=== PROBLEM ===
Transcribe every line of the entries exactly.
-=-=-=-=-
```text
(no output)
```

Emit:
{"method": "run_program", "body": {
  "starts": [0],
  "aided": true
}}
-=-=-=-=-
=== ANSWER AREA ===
```text
(no output)
```

Emit:
{"method": "run_program", "body": {
  "starts": [0],
  "aided": true
}}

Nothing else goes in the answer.